CHAPTER XIII
HOW GARD REFUSED AN OFFER AND MADE AN ENEMY
They had been most gratefully and graciously free from Tom since his father’s death, but he reappeared a day or two before the end of the six weeks, and brought with him a wife from Guernsey—not even a Guernsey woman, however, but a Frenchwoman from the Cotentin—black-haired, black-eyed, good-looking, after the type that would please such an one as Tom Hamon—somewhat over-bold of face and manner for the rest of the family.
Philip Tanquerel had had to bring all his sagacity to bear on his difficult task of apportioning the lots, and Tom, who knew every inch of the ground and all its capacities, grinned viciously now and again at the acumen displayed in the divisions.
The allotment of the house-room had presented difficulties.
The great kitchen at La Closerie occupied the whole centre third of the ground floor, the remaining thirds of the space on each side being taken up with the rarely-used best room and three bedrooms, all pretty much of a size, and all opening into the kitchen. Up above, under the sloping thatch was the great solie or loft, entered from the outside through the door-window in the gable by means of a short wooden ladder.
Grannie’s dower rights, when Tom’s grandfather died, had obtained for her the two rooms constituting one-third of the house on the south side of the kitchen, and certain rights of use of the kitchen itself. As she needed only one room, she had bartered off the other and her kitchen rights to her son and his wife in exchange for food and attendance, and the arrangement had worked excellently.
But, on her first glimpse of young Tom’s quick-eyed, bold-faced Frenchwoman, she had vowed she would have none of her; and in the end, as the result of some chaffering, it was arranged that Tom and his wife should have the kitchen and all the rooms north of it, while Mrs. Hamon and Nance and Bernel had the room next Grannie’s for a kitchen, and the great loft for bedrooms, all the necessary and duly specified alterations to be made at Tom’s expense, and Mr. Tanquerel to see them carried out at once. Grannie’s other room was to become their sitting-room also and they were to provide for her as hitherto. By boarding up the doors leading to the kitchen, and making a new entrance to their own rooms, the families were therefore entirely separated, to every one’s complete satisfaction.
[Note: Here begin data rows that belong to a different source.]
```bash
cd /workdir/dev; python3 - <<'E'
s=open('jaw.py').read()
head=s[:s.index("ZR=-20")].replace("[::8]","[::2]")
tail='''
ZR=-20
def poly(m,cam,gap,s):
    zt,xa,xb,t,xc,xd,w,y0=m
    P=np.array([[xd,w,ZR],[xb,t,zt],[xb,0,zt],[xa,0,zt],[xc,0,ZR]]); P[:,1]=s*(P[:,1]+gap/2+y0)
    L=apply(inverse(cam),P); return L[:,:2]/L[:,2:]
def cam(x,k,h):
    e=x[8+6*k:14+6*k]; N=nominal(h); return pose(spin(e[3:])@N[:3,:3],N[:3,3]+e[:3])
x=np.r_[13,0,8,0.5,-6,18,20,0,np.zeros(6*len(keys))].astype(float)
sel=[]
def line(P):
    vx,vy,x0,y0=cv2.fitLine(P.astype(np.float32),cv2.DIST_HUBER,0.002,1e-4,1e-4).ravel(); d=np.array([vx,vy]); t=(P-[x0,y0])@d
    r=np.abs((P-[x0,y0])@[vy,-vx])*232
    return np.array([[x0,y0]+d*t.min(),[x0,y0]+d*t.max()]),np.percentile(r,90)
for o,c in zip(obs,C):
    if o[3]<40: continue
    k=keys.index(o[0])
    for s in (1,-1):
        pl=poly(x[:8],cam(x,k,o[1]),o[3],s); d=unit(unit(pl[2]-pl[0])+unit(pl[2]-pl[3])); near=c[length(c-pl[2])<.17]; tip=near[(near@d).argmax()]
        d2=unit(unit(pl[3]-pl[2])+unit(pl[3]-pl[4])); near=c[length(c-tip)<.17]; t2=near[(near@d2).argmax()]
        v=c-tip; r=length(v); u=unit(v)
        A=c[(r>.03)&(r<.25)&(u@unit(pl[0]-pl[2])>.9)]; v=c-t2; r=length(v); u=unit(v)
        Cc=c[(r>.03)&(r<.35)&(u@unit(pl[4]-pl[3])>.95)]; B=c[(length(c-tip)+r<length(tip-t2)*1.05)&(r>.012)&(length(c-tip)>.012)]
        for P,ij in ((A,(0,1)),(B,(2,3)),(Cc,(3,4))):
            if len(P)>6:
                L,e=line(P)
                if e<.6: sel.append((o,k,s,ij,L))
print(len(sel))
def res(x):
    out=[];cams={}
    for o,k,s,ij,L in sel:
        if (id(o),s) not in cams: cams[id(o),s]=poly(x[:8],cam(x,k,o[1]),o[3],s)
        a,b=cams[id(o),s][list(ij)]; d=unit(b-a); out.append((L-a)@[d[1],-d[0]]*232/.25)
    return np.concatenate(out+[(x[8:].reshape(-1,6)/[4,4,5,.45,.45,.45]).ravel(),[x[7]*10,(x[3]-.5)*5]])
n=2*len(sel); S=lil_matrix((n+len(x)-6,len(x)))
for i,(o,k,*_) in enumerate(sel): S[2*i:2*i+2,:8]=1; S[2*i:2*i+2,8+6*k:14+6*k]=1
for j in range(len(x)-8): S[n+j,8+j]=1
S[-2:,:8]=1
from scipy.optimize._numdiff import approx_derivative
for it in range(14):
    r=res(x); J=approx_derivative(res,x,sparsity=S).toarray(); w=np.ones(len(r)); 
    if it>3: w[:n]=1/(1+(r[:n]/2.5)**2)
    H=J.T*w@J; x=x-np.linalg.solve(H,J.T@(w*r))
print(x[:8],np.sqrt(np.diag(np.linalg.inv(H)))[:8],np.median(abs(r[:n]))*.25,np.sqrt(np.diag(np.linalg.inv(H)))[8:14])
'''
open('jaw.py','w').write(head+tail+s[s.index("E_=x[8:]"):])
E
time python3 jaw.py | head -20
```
The division of the furniture and kitchen utensils gave Mrs. Hamon all she needed. Tom, of course, took as droit d’ainesse, before the division, the family clock—which still bore signs of strife, and had refused to go since that night when Gard’s buffet had sent him headlong into it; and the farm-ladders and the pilotins—the stone props on which the haystacks were built; and in addition to his own full share, as between himself and Nance and Bernel, he exacted from them to the uttermost farthing the extra seventh part of the value of all they received—an Island right, but honoured more in the breach than in the observance, and one which, in its exercise, tended to label the exerciser as unduly mean and grasping.